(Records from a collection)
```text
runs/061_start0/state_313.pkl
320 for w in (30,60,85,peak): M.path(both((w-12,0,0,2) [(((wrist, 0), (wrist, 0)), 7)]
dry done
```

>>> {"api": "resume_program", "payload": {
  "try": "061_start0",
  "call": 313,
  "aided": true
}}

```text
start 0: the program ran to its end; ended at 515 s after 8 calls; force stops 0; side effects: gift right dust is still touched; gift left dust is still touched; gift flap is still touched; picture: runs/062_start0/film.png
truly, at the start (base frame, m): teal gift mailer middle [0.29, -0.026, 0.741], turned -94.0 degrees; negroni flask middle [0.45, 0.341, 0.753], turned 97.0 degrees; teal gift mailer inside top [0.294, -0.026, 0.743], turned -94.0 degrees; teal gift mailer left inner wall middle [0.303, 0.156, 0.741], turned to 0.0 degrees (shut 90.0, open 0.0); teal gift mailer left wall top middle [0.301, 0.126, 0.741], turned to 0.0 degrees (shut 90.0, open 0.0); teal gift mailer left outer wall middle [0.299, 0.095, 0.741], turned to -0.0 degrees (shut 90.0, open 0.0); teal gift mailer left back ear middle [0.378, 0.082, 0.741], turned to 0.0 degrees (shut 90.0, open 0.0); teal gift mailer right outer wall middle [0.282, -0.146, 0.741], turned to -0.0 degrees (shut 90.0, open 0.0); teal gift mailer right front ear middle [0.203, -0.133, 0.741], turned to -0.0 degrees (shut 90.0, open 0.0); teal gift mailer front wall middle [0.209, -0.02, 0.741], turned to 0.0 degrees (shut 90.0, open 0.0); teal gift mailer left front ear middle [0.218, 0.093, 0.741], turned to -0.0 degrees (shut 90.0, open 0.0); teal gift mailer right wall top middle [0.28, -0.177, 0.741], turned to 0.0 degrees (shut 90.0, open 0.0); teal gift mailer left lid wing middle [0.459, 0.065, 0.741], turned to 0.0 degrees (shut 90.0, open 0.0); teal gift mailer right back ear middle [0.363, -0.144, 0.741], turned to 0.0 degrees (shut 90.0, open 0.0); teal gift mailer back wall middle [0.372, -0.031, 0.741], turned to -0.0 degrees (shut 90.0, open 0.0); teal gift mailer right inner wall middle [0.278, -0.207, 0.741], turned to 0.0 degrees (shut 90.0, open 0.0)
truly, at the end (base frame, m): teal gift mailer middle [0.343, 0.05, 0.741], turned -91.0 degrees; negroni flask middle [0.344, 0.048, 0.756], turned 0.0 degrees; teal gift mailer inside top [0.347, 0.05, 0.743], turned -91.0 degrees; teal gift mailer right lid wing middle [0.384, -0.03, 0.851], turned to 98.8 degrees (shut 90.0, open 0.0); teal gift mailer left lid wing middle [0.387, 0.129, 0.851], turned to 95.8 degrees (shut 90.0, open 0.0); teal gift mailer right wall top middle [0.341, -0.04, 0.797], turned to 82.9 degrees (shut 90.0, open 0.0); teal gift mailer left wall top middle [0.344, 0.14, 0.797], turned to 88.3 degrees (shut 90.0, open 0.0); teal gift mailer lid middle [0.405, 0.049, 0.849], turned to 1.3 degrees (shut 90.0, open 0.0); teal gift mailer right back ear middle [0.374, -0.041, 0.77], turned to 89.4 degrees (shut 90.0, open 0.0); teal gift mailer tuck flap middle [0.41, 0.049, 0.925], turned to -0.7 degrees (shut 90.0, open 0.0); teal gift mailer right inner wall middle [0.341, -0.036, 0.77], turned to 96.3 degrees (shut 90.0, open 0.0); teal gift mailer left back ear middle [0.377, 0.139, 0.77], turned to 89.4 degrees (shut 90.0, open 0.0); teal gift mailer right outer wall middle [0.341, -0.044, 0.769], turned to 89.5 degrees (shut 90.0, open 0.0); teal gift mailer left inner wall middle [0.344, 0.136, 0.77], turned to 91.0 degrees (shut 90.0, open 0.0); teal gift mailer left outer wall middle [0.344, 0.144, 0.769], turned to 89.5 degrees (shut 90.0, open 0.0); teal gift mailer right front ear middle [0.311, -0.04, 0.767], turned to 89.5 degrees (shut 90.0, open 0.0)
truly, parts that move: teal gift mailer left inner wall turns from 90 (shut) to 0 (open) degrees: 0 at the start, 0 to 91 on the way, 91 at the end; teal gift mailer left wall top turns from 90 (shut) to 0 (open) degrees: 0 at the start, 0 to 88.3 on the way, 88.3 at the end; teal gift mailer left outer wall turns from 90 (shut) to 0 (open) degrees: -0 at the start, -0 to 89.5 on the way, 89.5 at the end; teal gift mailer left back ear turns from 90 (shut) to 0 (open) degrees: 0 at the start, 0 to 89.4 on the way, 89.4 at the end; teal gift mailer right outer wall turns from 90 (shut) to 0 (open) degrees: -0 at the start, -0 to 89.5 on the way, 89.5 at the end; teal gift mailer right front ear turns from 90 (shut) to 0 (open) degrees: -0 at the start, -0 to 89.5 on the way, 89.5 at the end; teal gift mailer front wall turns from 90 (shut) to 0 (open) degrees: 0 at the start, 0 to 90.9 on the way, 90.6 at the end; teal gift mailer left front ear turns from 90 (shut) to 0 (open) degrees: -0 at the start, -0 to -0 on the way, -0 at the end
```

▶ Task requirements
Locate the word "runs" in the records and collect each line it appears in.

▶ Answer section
runs/061_start0/state_313.pkl
start 0: the program ran to its end; ended at 515 s after 8 calls; force stops 0; side effects: gift right dust is still touched; gift left dust is still touched; gift flap is still touched; picture: runs/062_start0/film.png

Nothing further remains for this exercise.